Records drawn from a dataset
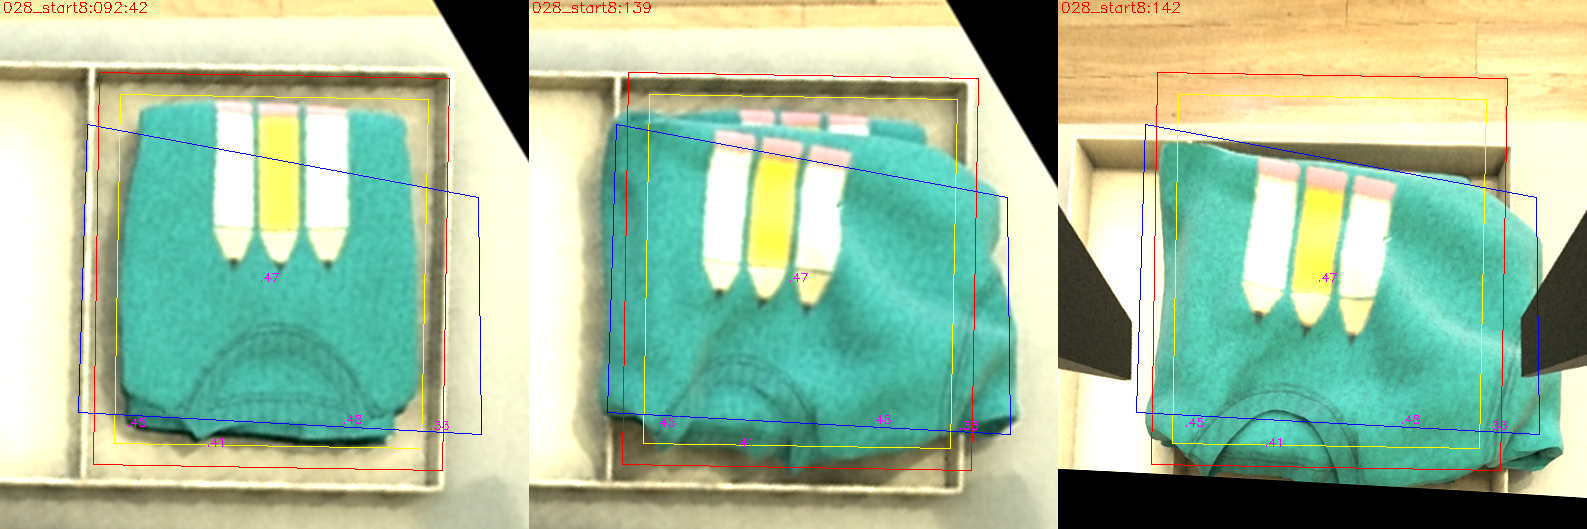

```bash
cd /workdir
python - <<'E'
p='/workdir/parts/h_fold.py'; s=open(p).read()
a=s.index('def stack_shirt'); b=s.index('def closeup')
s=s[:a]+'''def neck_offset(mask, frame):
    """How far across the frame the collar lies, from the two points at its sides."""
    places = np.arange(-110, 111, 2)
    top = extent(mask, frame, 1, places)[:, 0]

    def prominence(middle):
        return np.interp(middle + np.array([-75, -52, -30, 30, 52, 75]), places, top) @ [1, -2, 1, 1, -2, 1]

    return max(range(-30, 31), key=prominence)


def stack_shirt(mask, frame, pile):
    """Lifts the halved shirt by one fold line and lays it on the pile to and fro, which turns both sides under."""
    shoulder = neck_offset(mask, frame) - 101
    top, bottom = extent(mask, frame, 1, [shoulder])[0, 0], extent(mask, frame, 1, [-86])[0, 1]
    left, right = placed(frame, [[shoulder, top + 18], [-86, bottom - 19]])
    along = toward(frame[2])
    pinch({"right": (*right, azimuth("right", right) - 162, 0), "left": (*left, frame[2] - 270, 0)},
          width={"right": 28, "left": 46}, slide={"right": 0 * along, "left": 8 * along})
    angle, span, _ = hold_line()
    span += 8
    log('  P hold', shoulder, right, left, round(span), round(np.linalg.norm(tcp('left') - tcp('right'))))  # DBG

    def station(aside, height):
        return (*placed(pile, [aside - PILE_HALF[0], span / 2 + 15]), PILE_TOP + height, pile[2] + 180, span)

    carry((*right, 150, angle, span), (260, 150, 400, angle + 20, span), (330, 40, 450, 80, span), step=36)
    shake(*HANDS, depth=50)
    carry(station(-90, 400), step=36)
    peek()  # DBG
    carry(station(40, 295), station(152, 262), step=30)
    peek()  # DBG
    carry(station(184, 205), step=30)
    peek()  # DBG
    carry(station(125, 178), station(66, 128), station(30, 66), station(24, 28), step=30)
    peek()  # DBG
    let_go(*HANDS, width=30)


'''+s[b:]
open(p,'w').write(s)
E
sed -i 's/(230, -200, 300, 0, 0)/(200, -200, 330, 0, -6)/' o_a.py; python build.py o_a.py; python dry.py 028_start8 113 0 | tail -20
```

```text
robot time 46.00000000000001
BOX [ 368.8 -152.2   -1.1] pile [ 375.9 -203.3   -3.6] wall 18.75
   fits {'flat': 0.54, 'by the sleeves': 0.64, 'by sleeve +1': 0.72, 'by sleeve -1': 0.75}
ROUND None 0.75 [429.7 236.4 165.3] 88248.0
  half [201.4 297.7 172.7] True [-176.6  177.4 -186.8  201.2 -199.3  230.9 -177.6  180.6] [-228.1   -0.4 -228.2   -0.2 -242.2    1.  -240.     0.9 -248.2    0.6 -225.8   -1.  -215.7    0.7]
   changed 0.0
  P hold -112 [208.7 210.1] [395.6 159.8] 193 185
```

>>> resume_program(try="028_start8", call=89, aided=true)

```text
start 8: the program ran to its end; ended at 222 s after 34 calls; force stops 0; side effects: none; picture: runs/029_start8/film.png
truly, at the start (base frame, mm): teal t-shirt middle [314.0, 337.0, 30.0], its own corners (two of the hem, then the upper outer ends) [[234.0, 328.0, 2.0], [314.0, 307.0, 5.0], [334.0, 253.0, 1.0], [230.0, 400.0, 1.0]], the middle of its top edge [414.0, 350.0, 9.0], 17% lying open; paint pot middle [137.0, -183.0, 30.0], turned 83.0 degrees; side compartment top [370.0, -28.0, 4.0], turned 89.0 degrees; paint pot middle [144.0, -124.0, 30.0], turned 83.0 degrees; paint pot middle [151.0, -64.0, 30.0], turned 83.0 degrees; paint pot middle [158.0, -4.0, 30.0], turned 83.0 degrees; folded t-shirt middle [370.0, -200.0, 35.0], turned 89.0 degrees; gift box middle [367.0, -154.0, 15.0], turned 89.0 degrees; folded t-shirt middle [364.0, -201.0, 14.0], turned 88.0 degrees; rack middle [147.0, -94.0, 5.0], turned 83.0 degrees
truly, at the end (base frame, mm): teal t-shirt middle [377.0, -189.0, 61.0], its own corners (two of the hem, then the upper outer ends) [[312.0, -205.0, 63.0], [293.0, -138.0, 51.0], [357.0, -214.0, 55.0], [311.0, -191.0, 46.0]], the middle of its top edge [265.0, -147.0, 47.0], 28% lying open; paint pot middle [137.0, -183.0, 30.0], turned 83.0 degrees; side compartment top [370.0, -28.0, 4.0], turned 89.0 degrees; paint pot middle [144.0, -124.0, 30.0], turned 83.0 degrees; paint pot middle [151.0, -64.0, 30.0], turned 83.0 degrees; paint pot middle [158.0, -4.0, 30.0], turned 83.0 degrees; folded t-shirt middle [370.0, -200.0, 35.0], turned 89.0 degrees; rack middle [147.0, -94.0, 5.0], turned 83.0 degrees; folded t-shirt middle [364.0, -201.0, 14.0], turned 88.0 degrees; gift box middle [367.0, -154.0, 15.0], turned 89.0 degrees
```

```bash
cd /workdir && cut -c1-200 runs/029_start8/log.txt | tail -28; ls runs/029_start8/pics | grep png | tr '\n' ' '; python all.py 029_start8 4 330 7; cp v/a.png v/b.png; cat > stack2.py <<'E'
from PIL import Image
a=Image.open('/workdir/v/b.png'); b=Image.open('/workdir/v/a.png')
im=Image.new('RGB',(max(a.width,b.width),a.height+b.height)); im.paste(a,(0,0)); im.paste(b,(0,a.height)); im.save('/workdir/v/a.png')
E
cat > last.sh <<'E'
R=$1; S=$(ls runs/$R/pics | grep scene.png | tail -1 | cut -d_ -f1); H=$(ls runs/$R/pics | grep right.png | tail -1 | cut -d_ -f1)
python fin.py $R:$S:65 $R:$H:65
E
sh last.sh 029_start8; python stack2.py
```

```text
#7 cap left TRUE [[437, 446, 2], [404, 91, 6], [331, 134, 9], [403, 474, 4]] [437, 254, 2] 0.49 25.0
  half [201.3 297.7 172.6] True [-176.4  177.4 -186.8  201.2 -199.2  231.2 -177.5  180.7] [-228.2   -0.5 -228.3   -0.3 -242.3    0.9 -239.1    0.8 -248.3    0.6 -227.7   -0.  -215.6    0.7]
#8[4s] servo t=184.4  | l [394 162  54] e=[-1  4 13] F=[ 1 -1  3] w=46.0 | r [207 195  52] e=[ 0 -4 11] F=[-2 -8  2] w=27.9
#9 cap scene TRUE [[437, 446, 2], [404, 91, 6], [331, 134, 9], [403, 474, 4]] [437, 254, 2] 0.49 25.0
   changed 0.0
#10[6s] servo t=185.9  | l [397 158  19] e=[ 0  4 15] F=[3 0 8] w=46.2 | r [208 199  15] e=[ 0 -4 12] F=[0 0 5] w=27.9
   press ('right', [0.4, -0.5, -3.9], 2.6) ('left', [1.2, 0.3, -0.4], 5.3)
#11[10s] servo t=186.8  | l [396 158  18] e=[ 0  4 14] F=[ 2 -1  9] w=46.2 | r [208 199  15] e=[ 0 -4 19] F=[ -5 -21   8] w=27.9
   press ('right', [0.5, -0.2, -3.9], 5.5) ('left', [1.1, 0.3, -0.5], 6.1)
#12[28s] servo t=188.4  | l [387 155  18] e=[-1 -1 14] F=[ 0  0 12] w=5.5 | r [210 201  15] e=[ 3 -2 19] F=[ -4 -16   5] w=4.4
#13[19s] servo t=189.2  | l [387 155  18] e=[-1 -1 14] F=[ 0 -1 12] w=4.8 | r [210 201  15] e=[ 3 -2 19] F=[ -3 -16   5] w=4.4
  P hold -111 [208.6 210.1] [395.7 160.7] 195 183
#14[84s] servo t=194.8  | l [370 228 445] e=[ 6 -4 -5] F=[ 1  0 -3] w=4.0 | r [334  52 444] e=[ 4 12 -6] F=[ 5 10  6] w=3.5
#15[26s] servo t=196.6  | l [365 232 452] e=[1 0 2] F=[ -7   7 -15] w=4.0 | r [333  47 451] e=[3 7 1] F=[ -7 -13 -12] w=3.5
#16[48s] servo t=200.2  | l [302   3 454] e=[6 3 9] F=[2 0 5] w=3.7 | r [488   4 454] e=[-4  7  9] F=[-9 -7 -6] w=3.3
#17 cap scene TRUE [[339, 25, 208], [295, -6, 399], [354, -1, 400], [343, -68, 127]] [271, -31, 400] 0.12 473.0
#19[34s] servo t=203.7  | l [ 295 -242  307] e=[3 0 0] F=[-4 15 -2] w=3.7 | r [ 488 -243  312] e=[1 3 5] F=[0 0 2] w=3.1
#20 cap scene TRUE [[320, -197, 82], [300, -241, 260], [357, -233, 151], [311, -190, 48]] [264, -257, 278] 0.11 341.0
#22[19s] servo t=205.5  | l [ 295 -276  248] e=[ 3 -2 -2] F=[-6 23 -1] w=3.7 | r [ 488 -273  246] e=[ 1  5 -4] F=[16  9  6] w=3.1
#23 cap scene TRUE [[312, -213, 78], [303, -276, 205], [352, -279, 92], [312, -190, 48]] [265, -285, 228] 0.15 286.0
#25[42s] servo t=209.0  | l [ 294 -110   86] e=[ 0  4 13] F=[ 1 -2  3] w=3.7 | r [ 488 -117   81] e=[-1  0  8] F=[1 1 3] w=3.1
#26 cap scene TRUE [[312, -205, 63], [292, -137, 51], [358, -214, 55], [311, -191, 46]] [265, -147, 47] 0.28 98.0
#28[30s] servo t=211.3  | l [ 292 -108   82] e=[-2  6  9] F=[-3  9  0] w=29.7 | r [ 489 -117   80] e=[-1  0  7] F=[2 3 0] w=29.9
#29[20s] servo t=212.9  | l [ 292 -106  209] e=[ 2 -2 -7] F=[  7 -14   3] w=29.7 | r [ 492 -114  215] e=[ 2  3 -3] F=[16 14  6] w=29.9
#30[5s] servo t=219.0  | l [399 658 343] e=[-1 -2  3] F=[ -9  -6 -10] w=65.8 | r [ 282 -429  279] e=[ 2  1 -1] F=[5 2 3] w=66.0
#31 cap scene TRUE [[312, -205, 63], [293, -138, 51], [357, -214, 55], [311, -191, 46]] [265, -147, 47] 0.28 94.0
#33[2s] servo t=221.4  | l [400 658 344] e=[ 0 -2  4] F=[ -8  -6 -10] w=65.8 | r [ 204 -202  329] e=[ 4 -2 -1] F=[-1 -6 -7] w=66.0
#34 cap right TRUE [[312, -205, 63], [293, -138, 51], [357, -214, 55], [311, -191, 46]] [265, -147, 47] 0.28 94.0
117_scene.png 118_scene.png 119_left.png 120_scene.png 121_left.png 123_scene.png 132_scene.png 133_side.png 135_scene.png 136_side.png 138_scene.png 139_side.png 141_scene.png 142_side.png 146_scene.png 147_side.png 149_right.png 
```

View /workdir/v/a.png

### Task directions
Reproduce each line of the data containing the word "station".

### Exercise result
    def station(aside, height):
    carry(station(-90, 400), step=36)
    carry(station(40, 295), station(152, 262), step=30)
    carry(station(184, 205), step=30)
    carry(station(125, 178), station(66, 128), station(30, 66), station(24, 28), step=30)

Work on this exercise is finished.